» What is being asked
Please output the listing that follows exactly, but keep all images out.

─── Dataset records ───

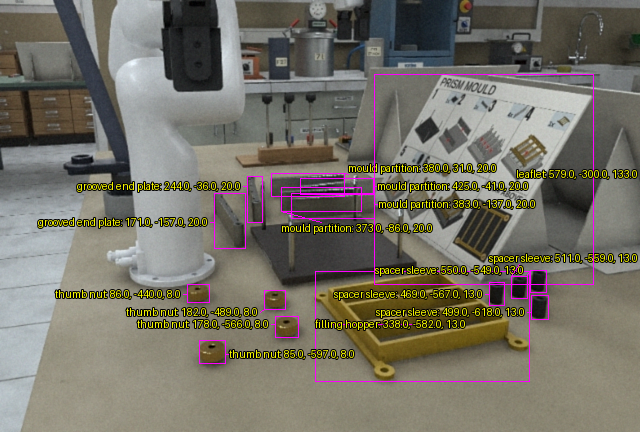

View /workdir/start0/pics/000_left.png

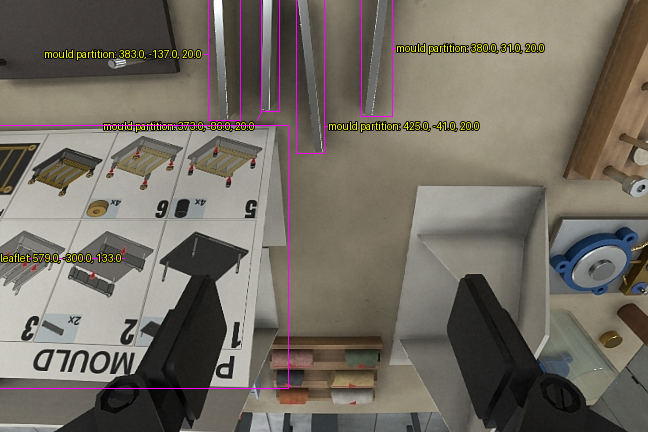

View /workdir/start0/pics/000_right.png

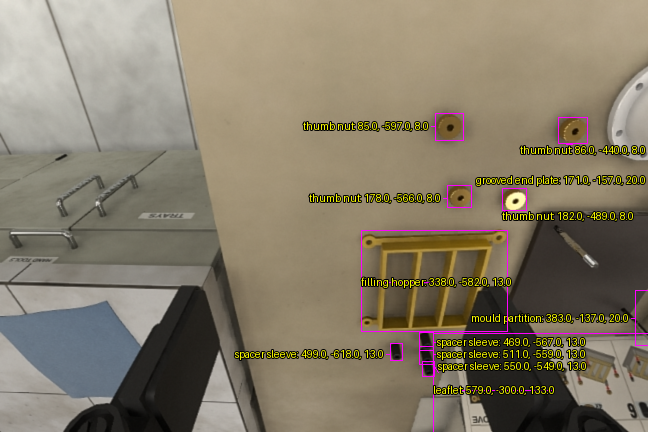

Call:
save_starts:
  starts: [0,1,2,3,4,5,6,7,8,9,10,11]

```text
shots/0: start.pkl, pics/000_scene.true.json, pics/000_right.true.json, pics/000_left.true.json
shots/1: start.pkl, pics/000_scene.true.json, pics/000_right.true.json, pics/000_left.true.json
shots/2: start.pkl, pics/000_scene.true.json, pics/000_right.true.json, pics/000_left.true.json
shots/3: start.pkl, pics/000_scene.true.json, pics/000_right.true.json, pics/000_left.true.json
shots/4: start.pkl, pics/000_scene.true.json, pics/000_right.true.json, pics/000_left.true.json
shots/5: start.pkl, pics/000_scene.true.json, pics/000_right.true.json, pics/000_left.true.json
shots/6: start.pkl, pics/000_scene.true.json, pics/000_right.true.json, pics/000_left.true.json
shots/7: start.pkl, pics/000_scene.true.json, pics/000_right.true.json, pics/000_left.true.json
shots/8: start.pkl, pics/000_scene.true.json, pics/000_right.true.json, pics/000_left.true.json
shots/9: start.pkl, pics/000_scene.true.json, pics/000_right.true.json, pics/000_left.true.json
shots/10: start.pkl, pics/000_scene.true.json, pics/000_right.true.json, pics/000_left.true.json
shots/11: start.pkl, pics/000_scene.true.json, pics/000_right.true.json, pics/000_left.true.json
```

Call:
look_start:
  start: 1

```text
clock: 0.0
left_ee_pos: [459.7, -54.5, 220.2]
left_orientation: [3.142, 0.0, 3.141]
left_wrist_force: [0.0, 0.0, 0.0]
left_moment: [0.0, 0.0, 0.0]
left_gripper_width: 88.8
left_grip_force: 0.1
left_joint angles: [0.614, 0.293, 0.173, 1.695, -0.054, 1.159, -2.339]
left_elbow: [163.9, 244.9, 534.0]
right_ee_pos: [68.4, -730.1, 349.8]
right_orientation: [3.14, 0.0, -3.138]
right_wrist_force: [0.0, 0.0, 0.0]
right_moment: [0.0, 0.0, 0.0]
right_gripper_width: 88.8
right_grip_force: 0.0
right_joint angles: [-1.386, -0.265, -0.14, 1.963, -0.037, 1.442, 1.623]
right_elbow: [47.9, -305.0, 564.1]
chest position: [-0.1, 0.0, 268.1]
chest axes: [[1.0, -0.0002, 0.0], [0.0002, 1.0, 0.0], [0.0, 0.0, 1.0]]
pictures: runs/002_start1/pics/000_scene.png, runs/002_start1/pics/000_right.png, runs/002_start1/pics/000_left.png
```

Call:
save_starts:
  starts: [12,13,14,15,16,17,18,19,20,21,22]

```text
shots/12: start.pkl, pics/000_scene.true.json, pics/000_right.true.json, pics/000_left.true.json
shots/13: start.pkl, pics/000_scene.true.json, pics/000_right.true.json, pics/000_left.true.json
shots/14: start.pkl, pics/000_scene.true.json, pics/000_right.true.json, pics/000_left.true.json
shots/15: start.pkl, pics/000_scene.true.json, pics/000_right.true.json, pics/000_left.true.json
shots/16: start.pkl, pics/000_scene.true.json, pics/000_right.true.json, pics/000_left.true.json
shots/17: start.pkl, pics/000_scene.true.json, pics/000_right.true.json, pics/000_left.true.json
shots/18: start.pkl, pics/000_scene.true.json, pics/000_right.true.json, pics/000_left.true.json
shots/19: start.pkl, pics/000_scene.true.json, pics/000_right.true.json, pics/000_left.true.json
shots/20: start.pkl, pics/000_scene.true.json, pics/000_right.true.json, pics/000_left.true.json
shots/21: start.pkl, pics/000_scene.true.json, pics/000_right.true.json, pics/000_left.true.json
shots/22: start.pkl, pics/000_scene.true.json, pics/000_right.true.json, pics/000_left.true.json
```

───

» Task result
View /workdir/start0/pics/000_left.png


View /workdir/start0/pics/000_right.png


Call:
save_starts:
  starts: [0,1,2,3,4,5,6,7,8,9,10,11]

```text
shots/0: start.pkl, pics/000_scene.true.json, pics/000_right.true.json, pics/000_left.true.json
shots/1: start.pkl, pics/000_scene.true.json, pics/000_right.true.json, pics/000_left.true.json
shots/2: start.pkl, pics/000_scene.true.json, pics/000_right.true.json, pics/000_left.true.json
shots/3: start.pkl, pics/000_scene.true.json, pics/000_right.true.json, pics/000_left.true.json
shots/4: start.pkl, pics/000_scene.true.json, pics/000_right.true.json, pics/000_left.true.json
shots/5: start.pkl, pics/000_scene.true.json, pics/000_right.true.json, pics/000_left.true.json
shots/6: start.pkl, pics/000_scene.true.json, pics/000_right.true.json, pics/000_left.true.json
shots/7: start.pkl, pics/000_scene.true.json, pics/000_right.true.json, pics/000_left.true.json
shots/8: start.pkl, pics/000_scene.true.json, pics/000_right.true.json, pics/000_left.true.json
shots/9: start.pkl, pics/000_scene.true.json, pics/000_right.true.json, pics/000_left.true.json
shots/10: start.pkl, pics/000_scene.true.json, pics/000_right.true.json, pics/000_left.true.json
shots/11: start.pkl, pics/000_scene.true.json, pics/000_right.true.json, pics/000_left.true.json
```

Call:
look_start:
  start: 1

```text
clock: 0.0
left_ee_pos: [459.7, -54.5, 220.2]
left_orientation: [3.142, 0.0, 3.141]
left_wrist_force: [0.0, 0.0, 0.0]
left_moment: [0.0, 0.0, 0.0]
left_gripper_width: 88.8
left_grip_force: 0.1
left_joint angles: [0.614, 0.293, 0.173, 1.695, -0.054, 1.159, -2.339]
left_elbow: [163.9, 244.9, 534.0]
right_ee_pos: [68.4, -730.1, 349.8]
right_orientation: [3.14, 0.0, -3.138]
right_wrist_force: [0.0, 0.0, 0.0]
right_moment: [0.0, 0.0, 0.0]
right_gripper_width: 88.8
right_grip_force: 0.0
right_joint angles: [-1.386, -0.265, -0.14, 1.963, -0.037, 1.442, 1.623]
right_elbow: [47.9, -305.0, 564.1]
chest position: [-0.1, 0.0, 268.1]
chest axes: [[1.0, -0.0002, 0.0], [0.0002, 1.0, 0.0], [0.0, 0.0, 1.0]]
pictures: runs/002_start1/pics/000_scene.png, runs/002_start1/pics/000_right.png, runs/002_start1/pics/000_left.png
```

Call:
save_starts:
  starts: [12,13,14,15,16,17,18,19,20,21,22]

```text
shots/12: start.pkl, pics/000_scene.true.json, pics/000_right.true.json, pics/000_left.true.json
shots/13: start.pkl, pics/000_scene.true.json, pics/000_right.true.json, pics/000_left.true.json
shots/14: start.pkl, pics/000_scene.true.json, pics/000_right.true.json, pics/000_left.true.json
shots/15: start.pkl, pics/000_scene.true.json, pics/000_right.true.json, pics/000_left.true.json
shots/16: start.pkl, pics/000_scene.true.json, pics/000_right.true.json, pics/000_left.true.json
shots/17: start.pkl, pics/000_scene.true.json, pics/000_right.true.json, pics/000_left.true.json
shots/18: start.pkl, pics/000_scene.true.json, pics/000_right.true.json, pics/000_left.true.json
shots/19: start.pkl, pics/000_scene.true.json, pics/000_right.true.json, pics/000_left.true.json
shots/20: start.pkl, pics/000_scene.true.json, pics/000_right.true.json, pics/000_left.true.json
shots/21: start.pkl, pics/000_scene.true.json, pics/000_right.true.json, pics/000_left.true.json
shots/22: start.pkl, pics/000_scene.true.json, pics/000_right.true.json, pics/000_left.true.json
```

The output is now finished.